Secondly, the NHS will need to the time released for GPs and hospital specialists by these changes and use them to wrap care management around the people who need it most, to keep them out of hospital and living fulfilling lives. As the number of people over 100 increases from 15,000 to 150,000 over the next 20 years and more people live with multiple chronic conditions, the demands on nursing homes, palliative care, social care and families will increase dramatically. The NHS of the future needs to be able to provide support to people with health risks to stay healthy, whole life care to patients managing conditions to stay as well as possible and daily help to their carers trying to support loved ones.
Where will this huge shift to proactive, integrated community care come from? – primary care networks linking health, social care and the voluntary sector.
How will it be funded? – by utilising our hospital capacity more effectively and shifting the balance of investment to community based services so we don’t spend more on outpatient appointments than we do on the whole of primary care or commit the LTP growth money to more hospital beds.
In that way the NHS can proactively provide care management people throughout their lives – not offering a token year’s worth of support to a family living with dementia and hoping they will cope on their own after that.

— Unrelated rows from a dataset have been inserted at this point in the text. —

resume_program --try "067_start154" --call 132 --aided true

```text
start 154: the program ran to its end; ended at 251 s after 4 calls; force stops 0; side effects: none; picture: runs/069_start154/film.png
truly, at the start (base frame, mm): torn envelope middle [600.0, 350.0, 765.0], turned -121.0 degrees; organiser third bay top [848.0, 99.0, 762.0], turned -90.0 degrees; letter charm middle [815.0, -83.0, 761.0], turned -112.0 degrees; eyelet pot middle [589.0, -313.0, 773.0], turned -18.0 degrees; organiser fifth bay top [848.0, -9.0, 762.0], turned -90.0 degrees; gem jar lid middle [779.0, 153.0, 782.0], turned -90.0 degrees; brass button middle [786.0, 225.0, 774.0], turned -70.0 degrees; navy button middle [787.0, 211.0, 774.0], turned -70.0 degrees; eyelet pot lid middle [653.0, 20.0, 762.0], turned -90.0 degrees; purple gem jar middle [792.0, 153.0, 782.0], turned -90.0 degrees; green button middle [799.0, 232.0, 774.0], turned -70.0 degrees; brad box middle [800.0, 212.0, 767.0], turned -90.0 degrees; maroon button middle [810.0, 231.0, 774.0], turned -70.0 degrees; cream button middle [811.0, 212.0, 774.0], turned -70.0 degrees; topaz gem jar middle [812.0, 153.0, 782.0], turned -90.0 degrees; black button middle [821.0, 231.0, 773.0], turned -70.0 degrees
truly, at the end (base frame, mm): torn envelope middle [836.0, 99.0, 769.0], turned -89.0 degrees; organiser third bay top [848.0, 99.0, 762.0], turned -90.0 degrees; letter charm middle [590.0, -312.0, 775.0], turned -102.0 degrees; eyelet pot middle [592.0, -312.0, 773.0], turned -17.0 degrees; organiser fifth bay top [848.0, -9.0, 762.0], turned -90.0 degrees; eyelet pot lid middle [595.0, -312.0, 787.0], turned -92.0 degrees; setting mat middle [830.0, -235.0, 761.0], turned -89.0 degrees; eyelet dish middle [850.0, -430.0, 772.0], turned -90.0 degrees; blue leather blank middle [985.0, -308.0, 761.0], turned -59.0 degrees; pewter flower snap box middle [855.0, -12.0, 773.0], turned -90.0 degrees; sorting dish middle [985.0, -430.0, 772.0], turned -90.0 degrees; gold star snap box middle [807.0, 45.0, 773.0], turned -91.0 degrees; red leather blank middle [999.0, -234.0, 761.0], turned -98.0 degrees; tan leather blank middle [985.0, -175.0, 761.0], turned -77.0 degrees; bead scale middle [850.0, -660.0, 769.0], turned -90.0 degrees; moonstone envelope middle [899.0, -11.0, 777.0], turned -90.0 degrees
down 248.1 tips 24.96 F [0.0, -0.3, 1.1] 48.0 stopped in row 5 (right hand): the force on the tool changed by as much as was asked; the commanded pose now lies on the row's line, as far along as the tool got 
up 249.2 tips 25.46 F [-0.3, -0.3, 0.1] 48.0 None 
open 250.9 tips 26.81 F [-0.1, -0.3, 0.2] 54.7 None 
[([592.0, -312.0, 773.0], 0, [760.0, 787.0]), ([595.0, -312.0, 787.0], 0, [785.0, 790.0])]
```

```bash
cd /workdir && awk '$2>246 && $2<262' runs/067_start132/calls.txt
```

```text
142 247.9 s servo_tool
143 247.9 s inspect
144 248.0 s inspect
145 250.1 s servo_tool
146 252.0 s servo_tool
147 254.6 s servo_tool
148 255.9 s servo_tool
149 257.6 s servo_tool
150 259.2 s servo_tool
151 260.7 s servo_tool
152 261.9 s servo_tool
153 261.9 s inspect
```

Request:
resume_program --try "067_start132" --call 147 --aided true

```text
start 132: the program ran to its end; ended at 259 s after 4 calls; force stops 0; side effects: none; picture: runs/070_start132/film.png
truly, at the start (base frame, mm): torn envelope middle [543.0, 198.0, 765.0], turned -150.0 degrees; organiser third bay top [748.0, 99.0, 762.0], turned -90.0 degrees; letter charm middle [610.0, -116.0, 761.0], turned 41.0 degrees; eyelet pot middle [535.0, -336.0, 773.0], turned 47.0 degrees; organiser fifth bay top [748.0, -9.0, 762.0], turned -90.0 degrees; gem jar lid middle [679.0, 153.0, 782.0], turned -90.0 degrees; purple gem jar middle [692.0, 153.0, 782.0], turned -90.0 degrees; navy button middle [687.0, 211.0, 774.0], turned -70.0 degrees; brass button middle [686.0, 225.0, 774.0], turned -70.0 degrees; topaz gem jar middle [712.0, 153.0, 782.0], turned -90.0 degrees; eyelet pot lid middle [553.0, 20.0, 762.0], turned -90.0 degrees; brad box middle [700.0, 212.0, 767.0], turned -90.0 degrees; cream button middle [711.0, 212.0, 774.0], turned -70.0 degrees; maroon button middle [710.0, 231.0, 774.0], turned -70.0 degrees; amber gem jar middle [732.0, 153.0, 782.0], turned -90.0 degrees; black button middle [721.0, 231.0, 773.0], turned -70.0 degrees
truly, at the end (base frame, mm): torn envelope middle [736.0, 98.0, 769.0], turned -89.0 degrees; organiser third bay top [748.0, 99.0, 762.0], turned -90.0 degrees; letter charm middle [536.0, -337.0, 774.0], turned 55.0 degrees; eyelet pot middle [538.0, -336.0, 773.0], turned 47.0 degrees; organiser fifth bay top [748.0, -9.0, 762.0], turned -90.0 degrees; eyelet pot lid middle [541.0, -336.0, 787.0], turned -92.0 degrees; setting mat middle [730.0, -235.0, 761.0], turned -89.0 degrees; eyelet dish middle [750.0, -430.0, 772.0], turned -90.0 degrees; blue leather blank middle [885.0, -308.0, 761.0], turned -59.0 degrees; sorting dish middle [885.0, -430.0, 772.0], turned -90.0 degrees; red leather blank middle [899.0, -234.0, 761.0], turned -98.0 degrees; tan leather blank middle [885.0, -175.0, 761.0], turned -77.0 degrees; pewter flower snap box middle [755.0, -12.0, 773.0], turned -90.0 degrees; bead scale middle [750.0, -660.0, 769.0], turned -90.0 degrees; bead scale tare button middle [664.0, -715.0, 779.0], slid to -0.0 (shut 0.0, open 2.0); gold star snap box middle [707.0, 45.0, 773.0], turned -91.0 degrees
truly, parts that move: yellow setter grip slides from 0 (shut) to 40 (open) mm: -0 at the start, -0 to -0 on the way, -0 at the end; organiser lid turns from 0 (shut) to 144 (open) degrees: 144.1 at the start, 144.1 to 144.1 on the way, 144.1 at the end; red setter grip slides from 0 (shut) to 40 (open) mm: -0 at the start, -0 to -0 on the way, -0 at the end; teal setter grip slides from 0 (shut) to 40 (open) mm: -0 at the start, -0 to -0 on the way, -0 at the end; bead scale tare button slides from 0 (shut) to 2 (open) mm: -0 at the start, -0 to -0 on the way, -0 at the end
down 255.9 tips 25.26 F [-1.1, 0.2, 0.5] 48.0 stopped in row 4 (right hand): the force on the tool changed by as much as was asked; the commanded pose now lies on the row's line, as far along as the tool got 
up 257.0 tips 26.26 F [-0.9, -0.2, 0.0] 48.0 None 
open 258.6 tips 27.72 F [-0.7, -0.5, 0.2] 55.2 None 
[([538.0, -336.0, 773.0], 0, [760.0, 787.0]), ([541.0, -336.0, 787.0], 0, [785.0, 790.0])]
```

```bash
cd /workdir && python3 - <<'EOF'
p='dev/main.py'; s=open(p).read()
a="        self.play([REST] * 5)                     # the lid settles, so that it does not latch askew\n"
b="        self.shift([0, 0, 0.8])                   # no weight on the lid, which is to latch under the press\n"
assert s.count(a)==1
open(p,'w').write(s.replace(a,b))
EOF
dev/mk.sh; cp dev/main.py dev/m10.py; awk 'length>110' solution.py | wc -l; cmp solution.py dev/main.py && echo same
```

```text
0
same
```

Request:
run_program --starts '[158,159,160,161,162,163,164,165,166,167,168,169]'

And thirdly, to make this possible the NHS will have to think outside our traditional boxes in designing services. Patients don’t belong to institutions and nor does the funding associated with them. The NHS isn’t made up of state owned assets and people on the government payroll – ask the 50 per cent of patients who go to a self employed GP and the 20 per cent of patients who go to Boots to fill their NHS prescription whether they think these are NHS services – they are sure they are. The LTP delivery plans must embrace all of the assets available to a population including the voluntary sector, independent sector providers and high street chemists and grocers. They need to champion the adoption of digital primary care, home and care-home monitoring and video consultations, not as challenges to our clinical professionals, but as the next set of tools that will make dedicated professionals able to provide more care to more people, more of the time, whilst creating great jobs that people want to do.
If STPs and ICSs plans don’t face these existential challenges to the NHS and grasp exciting opportunities to reinvent our models of care delivery using technology across whole systems, they will miss the chance to enable the world’s most efficient health system to be higher quality and even more efficient in the future – they may as well focus on fighting the endless stream of alligators.